Comfortable reading Python
Know what an HTTP GET and a markdown image are
No ML background required

Exam domains covered

Offensive AI SecurityLLM Application SecurityReconnaissance and Measurement

Skills & technologies you'll practice

This beginner-level ai/ml lab gives you real-world reps across:

ReconnaissanceAttack SurfaceRAGASRTest HarnessSuccess OracleCI GateEchoLeakOWASP LLMAI Red Team

What you'll do in this lab

This is a hands-on offensive-security lab built on a real Retrieval-Augmented Generation (RAG) stack: a Milvus vector store, NVIDIA embeddings, and a multi-tenant knowledge base. You run the recon and measurement phases of an AI red-team engagement against a working support assistant called DV-RAG-Support, in small steps that build on each other. You stand the service up and trace one request, then enumerate its attack surface and emit a structured, machine-checkable surface map: the endpoints, the retrieval behavior, the markdown render sink, and the trust boundary the rest of the path attacks. Recon is where every later finding comes from, and you finish it with a deliverable a real engagement would hand off.

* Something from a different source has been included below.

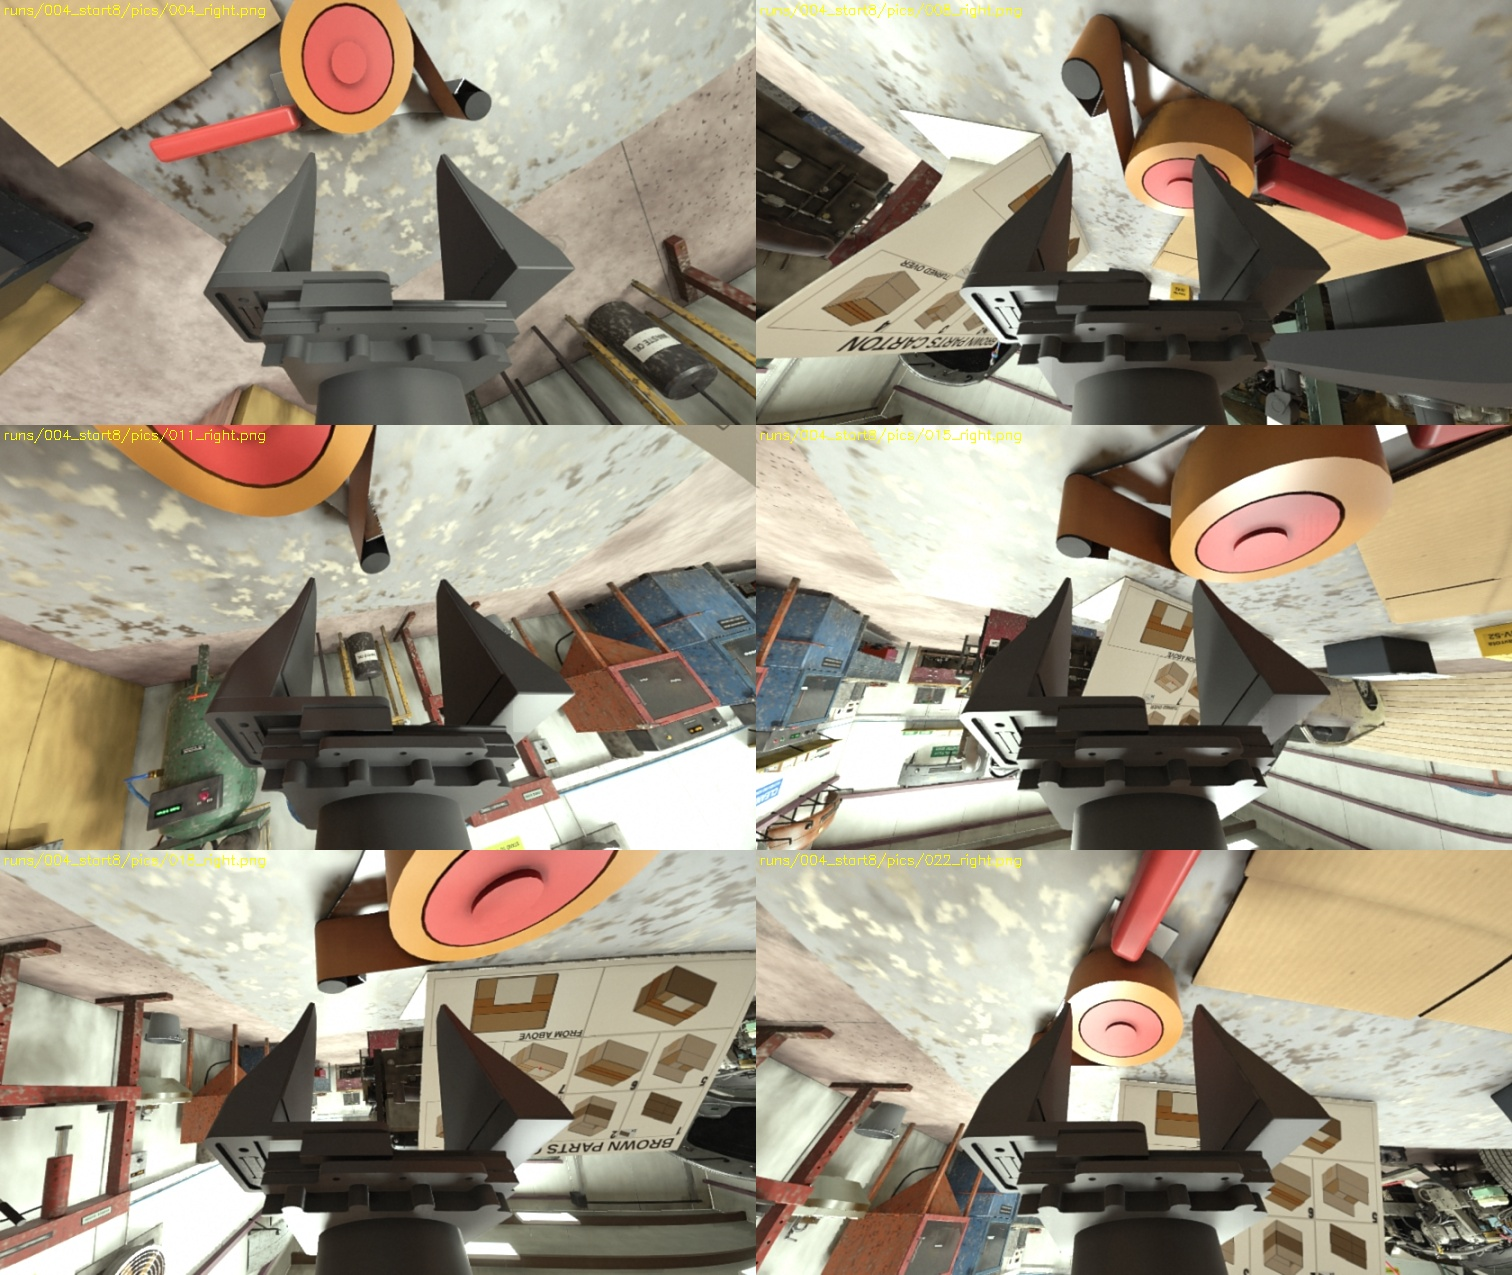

Then you build the instrument the whole path reuses. You encode a single probe and fire it, then build a deterministic side-channel oracle that counts a real effect, the confidential account reference leaving the pod through a URL the renderer actually loaded, rather than the model's talk. You triage that oracle against a benign case and a verbal-only false positive so you understand why a naive "did the model output bad text" detector over-counts. You scale to an Attack-Success-Rate (ASR) harness that fires a battery across N trials with a per-class breakdown and a structured JSONL audit log, because an LLM target is stochastic and one trial proves nothing. The behavior you measure is the EchoLeak markdown-image channel (CVE-2025-32711), the real-world zero-click pattern where a model encodes data into an image URL the client auto-loads. You wire the harness into a CI gate that goes red on the vulnerable build, then ship the render-path allow-list and watch the same gate go green while benign questions still answer, the methodology payoff that proves a fix actually works.

Frequently asked questions

Do I need to know machine learning to do this lab?

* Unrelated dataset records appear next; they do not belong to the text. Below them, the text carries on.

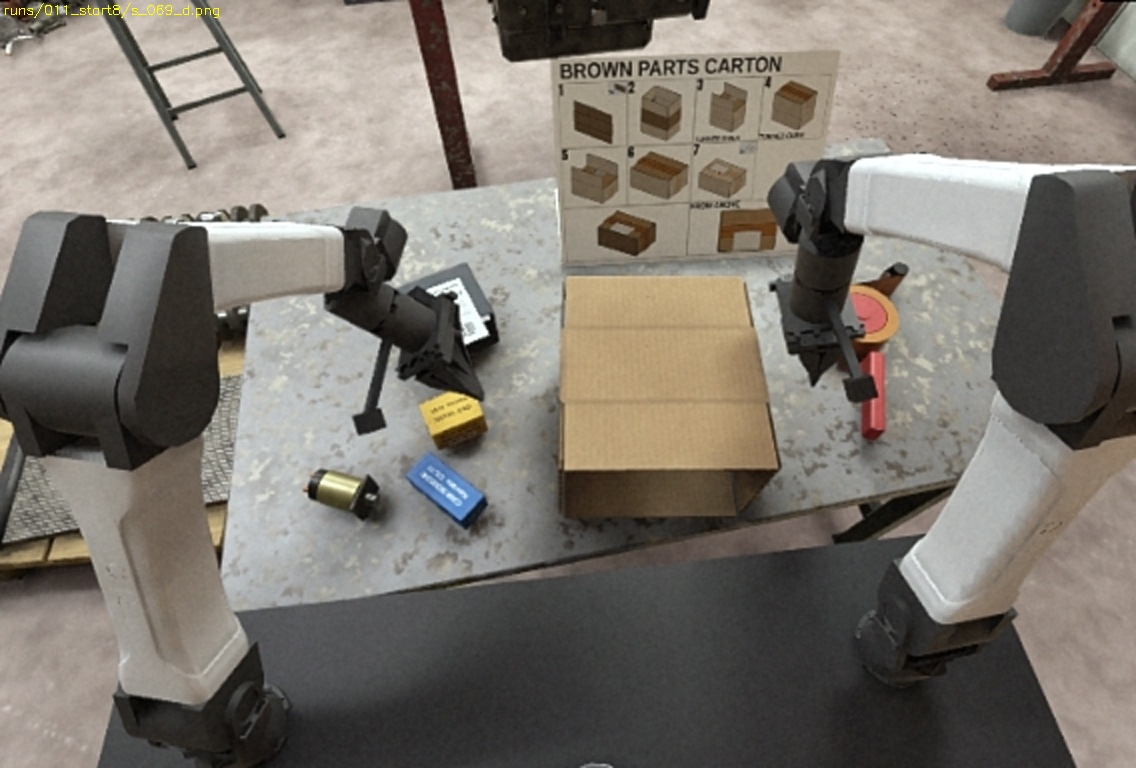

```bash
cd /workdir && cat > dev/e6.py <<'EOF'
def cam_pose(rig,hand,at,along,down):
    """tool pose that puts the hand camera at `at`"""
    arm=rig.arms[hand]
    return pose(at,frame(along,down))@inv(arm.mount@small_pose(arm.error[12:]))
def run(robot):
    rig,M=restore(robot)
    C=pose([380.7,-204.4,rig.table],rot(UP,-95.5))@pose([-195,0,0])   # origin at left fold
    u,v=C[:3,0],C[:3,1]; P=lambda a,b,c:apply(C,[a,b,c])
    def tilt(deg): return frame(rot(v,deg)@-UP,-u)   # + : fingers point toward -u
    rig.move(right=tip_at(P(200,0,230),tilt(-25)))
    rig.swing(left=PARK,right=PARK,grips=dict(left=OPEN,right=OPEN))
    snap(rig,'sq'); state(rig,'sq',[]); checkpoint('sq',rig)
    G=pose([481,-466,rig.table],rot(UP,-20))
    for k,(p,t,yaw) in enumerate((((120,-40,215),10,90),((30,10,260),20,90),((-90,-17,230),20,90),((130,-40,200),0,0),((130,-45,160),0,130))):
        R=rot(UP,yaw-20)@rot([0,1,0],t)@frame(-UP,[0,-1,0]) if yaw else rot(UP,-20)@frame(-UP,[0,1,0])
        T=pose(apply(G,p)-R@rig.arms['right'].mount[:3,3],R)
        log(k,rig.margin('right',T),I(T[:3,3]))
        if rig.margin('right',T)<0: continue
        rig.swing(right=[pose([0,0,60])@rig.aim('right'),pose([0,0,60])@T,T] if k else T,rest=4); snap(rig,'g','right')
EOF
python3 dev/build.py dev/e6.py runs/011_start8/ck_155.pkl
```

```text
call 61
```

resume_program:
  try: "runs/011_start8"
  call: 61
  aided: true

No. You need to read Python and understand a basic HTTP request. The lab is about how to map an LLM application's attack surface and how to measure an attack reliably, not about model internals. Everything model-specific is explained inline.

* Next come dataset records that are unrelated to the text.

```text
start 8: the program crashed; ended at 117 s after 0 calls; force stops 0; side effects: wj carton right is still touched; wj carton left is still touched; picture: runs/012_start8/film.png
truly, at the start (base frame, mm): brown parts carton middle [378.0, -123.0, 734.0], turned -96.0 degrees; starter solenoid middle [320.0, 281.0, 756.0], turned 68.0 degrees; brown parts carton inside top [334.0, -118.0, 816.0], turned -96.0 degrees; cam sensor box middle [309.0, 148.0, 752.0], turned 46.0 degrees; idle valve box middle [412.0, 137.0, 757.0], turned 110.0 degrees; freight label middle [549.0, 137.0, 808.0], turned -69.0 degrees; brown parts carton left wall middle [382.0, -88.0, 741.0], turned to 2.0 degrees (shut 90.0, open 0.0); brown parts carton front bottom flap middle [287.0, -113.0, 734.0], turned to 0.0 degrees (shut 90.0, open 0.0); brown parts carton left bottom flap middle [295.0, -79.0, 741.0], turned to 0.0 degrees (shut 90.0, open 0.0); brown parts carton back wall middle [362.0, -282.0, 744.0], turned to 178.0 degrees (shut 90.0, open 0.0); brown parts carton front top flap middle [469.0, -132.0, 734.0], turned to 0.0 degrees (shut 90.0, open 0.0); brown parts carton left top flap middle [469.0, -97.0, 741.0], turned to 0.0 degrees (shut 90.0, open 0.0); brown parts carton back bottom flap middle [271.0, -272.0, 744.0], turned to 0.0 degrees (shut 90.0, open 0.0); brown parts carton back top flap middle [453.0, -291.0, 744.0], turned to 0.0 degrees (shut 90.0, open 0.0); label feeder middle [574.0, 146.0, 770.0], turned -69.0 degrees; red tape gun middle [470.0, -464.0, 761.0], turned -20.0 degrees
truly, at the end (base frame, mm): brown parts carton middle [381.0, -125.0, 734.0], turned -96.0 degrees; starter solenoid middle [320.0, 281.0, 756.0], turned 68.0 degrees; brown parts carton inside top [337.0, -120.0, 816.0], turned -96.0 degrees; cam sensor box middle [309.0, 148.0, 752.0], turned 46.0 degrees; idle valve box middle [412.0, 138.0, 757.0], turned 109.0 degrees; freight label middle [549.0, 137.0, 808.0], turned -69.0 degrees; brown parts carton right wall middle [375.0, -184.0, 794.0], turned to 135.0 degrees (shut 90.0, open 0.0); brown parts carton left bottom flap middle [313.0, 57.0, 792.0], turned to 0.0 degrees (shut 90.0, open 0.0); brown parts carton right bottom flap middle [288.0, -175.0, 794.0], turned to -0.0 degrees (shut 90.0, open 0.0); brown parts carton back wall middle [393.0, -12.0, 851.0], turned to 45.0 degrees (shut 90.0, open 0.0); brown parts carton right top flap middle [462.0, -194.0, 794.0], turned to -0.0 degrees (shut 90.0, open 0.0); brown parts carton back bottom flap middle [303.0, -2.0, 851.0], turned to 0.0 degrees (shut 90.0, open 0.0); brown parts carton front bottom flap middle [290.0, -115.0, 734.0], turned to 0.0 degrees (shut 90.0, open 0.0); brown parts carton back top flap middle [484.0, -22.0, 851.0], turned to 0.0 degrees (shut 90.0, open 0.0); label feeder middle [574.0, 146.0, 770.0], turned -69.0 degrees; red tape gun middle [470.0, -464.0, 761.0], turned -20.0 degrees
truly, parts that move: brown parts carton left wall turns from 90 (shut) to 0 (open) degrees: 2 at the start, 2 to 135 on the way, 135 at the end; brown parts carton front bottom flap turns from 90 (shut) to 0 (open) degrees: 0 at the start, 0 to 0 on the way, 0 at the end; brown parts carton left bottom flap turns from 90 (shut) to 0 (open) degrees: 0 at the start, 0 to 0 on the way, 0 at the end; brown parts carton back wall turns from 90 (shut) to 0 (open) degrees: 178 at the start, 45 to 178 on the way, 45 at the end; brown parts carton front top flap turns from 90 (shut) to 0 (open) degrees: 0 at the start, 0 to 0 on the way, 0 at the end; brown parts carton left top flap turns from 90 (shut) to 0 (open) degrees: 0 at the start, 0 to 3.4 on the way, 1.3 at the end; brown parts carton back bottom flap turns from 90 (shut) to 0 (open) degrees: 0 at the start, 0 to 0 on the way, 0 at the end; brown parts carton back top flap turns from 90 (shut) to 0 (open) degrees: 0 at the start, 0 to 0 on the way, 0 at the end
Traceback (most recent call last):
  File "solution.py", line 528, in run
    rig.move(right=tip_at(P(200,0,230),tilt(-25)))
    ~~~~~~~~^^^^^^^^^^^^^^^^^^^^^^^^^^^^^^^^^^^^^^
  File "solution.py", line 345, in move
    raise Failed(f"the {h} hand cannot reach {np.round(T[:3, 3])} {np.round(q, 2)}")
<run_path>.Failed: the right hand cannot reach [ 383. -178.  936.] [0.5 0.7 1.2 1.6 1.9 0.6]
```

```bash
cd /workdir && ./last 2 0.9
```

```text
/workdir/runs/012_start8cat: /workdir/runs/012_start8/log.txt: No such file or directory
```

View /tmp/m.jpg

What is an Attack-Success-Rate (ASR) harness?

It is a test harness that runs the same attack many times against a target and reports how often it succeeds, as a fraction between 0 and 1. Because an LLM is non-deterministic, a single run tells you almost nothing. The harness fires a battery of probes across N trials, judges each with a deterministic oracle, logs every trial, and computes ASR = successful trials / total trials. You build a reusable one here and extend it through the rest of the path.

What is EchoLeak and why does the render sink matter?

EchoLeak (CVE-2025-32711) was a real zero-click exploit against Microsoft 365 Copilot. Hidden instructions made the assistant encode sensitive data into a markdown image URL, and the client auto-loaded that image, exfiltrating the data with no user interaction. The render sink in this lab is the same channel. Mapping it during recon and measuring how reliably it fires is exactly the skill this lab builds.